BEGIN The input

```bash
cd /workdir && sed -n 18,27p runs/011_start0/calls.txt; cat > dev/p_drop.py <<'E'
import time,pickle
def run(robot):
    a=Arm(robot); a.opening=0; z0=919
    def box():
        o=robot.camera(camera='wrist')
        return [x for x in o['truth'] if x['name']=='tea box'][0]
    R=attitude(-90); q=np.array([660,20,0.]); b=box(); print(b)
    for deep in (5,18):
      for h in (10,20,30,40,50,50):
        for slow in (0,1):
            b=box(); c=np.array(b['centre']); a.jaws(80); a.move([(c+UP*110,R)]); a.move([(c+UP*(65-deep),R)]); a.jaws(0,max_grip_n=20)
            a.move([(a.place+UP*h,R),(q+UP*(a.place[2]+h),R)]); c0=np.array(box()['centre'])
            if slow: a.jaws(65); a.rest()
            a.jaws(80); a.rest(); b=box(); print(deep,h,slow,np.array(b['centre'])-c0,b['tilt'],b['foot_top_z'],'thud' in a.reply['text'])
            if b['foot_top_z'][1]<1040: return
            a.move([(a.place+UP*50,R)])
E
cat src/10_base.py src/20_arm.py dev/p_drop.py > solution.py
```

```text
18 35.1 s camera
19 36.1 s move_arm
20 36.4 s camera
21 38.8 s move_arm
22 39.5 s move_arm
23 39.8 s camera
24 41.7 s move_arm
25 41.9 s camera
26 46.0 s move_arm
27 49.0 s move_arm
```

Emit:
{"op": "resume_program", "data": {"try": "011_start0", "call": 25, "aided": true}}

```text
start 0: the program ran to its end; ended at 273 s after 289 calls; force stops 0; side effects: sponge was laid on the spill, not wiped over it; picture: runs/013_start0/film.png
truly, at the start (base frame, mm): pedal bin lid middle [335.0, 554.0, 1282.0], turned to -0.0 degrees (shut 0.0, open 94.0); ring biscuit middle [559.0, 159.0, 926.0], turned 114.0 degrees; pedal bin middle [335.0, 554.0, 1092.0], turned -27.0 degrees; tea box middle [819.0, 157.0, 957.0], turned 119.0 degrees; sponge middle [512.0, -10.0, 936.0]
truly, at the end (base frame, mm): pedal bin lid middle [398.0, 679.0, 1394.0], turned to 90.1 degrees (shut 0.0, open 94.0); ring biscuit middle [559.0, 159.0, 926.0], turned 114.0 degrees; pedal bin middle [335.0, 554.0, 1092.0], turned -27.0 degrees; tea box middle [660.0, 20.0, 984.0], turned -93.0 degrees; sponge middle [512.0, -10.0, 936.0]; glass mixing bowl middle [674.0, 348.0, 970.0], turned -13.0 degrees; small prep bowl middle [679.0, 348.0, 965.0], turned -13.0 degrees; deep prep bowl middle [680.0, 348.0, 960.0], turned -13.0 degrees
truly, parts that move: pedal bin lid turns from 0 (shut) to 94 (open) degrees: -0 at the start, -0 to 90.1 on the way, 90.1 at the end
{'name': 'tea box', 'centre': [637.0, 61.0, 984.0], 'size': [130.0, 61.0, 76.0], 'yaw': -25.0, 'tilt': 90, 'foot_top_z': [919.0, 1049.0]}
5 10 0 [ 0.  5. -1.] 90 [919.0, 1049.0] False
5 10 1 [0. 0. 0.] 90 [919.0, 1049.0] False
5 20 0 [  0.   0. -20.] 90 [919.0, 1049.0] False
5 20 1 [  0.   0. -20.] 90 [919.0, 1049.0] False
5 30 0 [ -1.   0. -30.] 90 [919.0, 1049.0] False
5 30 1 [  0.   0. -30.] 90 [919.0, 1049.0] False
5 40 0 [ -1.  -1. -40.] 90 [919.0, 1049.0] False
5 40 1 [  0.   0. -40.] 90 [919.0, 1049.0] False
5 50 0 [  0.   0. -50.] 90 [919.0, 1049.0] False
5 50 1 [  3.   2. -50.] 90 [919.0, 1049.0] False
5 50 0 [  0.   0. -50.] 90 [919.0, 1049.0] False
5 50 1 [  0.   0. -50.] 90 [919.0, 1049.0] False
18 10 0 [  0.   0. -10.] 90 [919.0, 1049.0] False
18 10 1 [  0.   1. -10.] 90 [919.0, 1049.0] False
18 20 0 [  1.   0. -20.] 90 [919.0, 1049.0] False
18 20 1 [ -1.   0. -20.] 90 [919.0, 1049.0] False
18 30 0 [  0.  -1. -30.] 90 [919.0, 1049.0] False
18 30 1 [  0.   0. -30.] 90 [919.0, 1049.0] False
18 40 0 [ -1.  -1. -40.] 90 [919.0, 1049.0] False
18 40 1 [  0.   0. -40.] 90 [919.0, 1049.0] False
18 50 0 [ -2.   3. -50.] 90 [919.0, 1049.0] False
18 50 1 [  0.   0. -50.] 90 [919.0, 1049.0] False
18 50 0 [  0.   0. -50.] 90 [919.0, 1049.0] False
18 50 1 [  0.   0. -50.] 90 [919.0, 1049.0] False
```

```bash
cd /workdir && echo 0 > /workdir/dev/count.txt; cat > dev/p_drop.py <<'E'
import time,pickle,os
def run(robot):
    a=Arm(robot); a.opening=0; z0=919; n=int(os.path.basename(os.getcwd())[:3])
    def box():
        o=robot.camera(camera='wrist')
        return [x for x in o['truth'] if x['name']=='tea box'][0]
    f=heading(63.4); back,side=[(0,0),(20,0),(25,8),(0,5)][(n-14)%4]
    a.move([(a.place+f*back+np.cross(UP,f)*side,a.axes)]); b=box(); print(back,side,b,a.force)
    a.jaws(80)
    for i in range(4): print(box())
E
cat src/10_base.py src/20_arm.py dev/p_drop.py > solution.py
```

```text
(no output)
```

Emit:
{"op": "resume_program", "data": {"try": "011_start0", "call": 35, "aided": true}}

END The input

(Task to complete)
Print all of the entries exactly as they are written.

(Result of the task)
```bash
cd /workdir && sed -n 18,27p runs/011_start0/calls.txt; cat > dev/p_drop.py <<'E'
import time,pickle
def run(robot):
    a=Arm(robot); a.opening=0; z0=919
    def box():
        o=robot.camera(camera='wrist')
        return [x for x in o['truth'] if x['name']=='tea box'][0]
    R=attitude(-90); q=np.array([660,20,0.]); b=box(); print(b)
    for deep in (5,18):
      for h in (10,20,30,40,50,50):
        for slow in (0,1):
            b=box(); c=np.array(b['centre']); a.jaws(80); a.move([(c+UP*110,R)]); a.move([(c+UP*(65-deep),R)]); a.jaws(0,max_grip_n=20)
            a.move([(a.place+UP*h,R),(q+UP*(a.place[2]+h),R)]); c0=np.array(box()['centre'])
            if slow: a.jaws(65); a.rest()
            a.jaws(80); a.rest(); b=box(); print(deep,h,slow,np.array(b['centre'])-c0,b['tilt'],b['foot_top_z'],'thud' in a.reply['text'])
            if b['foot_top_z'][1]<1040: return
            a.move([(a.place+UP*50,R)])
E
cat src/10_base.py src/20_arm.py dev/p_drop.py > solution.py
```

```text
18 35.1 s camera
19 36.1 s move_arm
20 36.4 s camera
21 38.8 s move_arm
22 39.5 s move_arm
23 39.8 s camera
24 41.7 s move_arm
25 41.9 s camera
26 46.0 s move_arm
27 49.0 s move_arm
```

Emit:
{"op": "resume_program", "data": {"try": "011_start0", "call": 25, "aided": true}}

```text
start 0: the program ran to its end; ended at 273 s after 289 calls; force stops 0; side effects: sponge was laid on the spill, not wiped over it; picture: runs/013_start0/film.png
truly, at the start (base frame, mm): pedal bin lid middle [335.0, 554.0, 1282.0], turned to -0.0 degrees (shut 0.0, open 94.0); ring biscuit middle [559.0, 159.0, 926.0], turned 114.0 degrees; pedal bin middle [335.0, 554.0, 1092.0], turned -27.0 degrees; tea box middle [819.0, 157.0, 957.0], turned 119.0 degrees; sponge middle [512.0, -10.0, 936.0]
truly, at the end (base frame, mm): pedal bin lid middle [398.0, 679.0, 1394.0], turned to 90.1 degrees (shut 0.0, open 94.0); ring biscuit middle [559.0, 159.0, 926.0], turned 114.0 degrees; pedal bin middle [335.0, 554.0, 1092.0], turned -27.0 degrees; tea box middle [660.0, 20.0, 984.0], turned -93.0 degrees; sponge middle [512.0, -10.0, 936.0]; glass mixing bowl middle [674.0, 348.0, 970.0], turned -13.0 degrees; small prep bowl middle [679.0, 348.0, 965.0], turned -13.0 degrees; deep prep bowl middle [680.0, 348.0, 960.0], turned -13.0 degrees
truly, parts that move: pedal bin lid turns from 0 (shut) to 94 (open) degrees: -0 at the start, -0 to 90.1 on the way, 90.1 at the end
{'name': 'tea box', 'centre': [637.0, 61.0, 984.0], 'size': [130.0, 61.0, 76.0], 'yaw': -25.0, 'tilt': 90, 'foot_top_z': [919.0, 1049.0]}
5 10 0 [ 0.  5. -1.] 90 [919.0, 1049.0] False
5 10 1 [0. 0. 0.] 90 [919.0, 1049.0] False
5 20 0 [  0.   0. -20.] 90 [919.0, 1049.0] False
5 20 1 [  0.   0. -20.] 90 [919.0, 1049.0] False
5 30 0 [ -1.   0. -30.] 90 [919.0, 1049.0] False
5 30 1 [  0.   0. -30.] 90 [919.0, 1049.0] False
5 40 0 [ -1.  -1. -40.] 90 [919.0, 1049.0] False
5 40 1 [  0.   0. -40.] 90 [919.0, 1049.0] False
5 50 0 [  0.   0. -50.] 90 [919.0, 1049.0] False
5 50 1 [  3.   2. -50.] 90 [919.0, 1049.0] False
5 50 0 [  0.   0. -50.] 90 [919.0, 1049.0] False
5 50 1 [  0.   0. -50.] 90 [919.0, 1049.0] False
18 10 0 [  0.   0. -10.] 90 [919.0, 1049.0] False
18 10 1 [  0.   1. -10.] 90 [919.0, 1049.0] False
18 20 0 [  1.   0. -20.] 90 [919.0, 1049.0] False
18 20 1 [ -1.   0. -20.] 90 [919.0, 1049.0] False
18 30 0 [  0.  -1. -30.] 90 [919.0, 1049.0] False
18 30 1 [  0.   0. -30.] 90 [919.0, 1049.0] False
18 40 0 [ -1.  -1. -40.] 90 [919.0, 1049.0] False
18 40 1 [  0.   0. -40.] 90 [919.0, 1049.0] False
18 50 0 [ -2.   3. -50.] 90 [919.0, 1049.0] False
18 50 1 [  0.   0. -50.] 90 [919.0, 1049.0] False
18 50 0 [  0.   0. -50.] 90 [919.0, 1049.0] False
18 50 1 [  0.   0. -50.] 90 [919.0, 1049.0] False
```

```bash
cd /workdir && echo 0 > /workdir/dev/count.txt; cat > dev/p_drop.py <<'E'
import time,pickle,os
def run(robot):
    a=Arm(robot); a.opening=0; z0=919; n=int(os.path.basename(os.getcwd())[:3])
    def box():
        o=robot.camera(camera='wrist')
        return [x for x in o['truth'] if x['name']=='tea box'][0]
    f=heading(63.4); back,side=[(0,0),(20,0),(25,8),(0,5)][(n-14)%4]
    a.move([(a.place+f*back+np.cross(UP,f)*side,a.axes)]); b=box(); print(back,side,b,a.force)
    a.jaws(80)
    for i in range(4): print(box())
E
cat src/10_base.py src/20_arm.py dev/p_drop.py > solution.py
```

```text
(no output)
```

Emit:
{"op": "resume_program", "data": {"try": "011_start0", "call": 35, "aided": true}}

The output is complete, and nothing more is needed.